You can find more detailed info on the talks from Collabora, ordered by date and time, below:
Reducing Build Time
The LibreOffice code base is large, complex and takes a long time to build. The aim of his talk is to present the various ways developers can use to reduce the time spent building, ranging from usage of various build tools like icecream and ccache to somewhat dirty but definitely working tricks. Aimed primarily at less experienced developers but there should be some tricks for the advanced ones as well.
Room: Track Room 2
Improving LibreOffice as a MSO replacement for Automation and VB Clients
LibreOffice has for a long time contained support for clients on Windows connecting through Automation (previously known as ‘OLE Automation’). However, there were several missing features in that functionality. Also, in real life, the common use case would probably be a client written to work against Microsoft Office, that a customer would want to use unchanged against LibreOffice instead. That requires LibreOffice to provide an interoperable API to the extent that client needs. Much of such API is already present in LibreOffice, as VBA compatibility for Basic macros.
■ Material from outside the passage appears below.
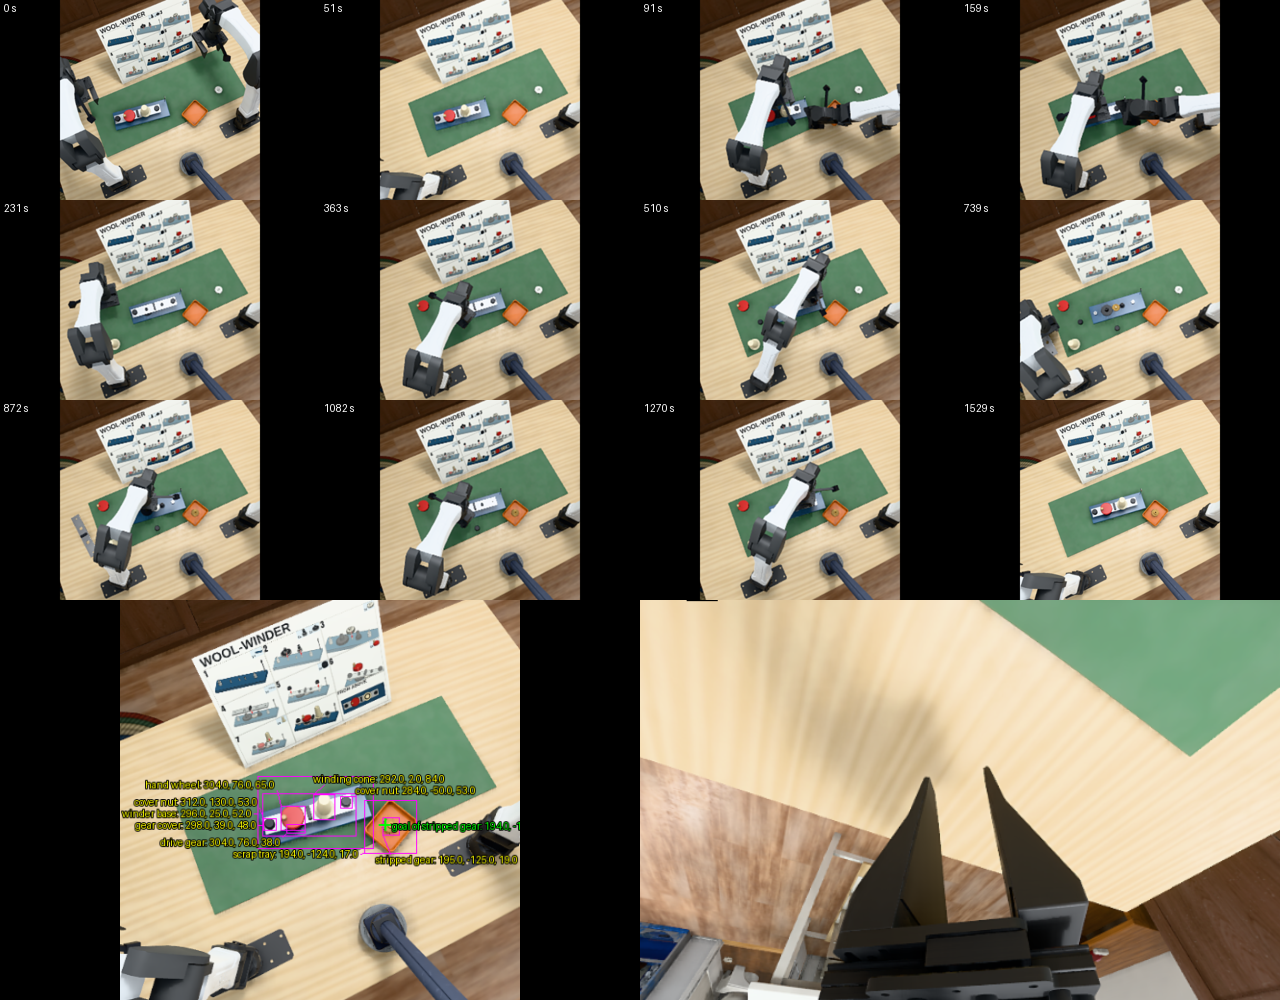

Collabora Productivity has worked on improvements to the Automation support in LibreOffice and implemented a tool called COLEAT (for Collabora OLE Automation Translator) that goes in-between for instance a VB6 client and LibreOffice. It translates the client’s use of MSO APIs, that was fixed when the client was compiled, into the more dynamic late binding approach that LibreOffice supports. The tool can also be used to trace the APIs used by the client against an actual MSO instance, to find out what needs to be added to LibreOffice.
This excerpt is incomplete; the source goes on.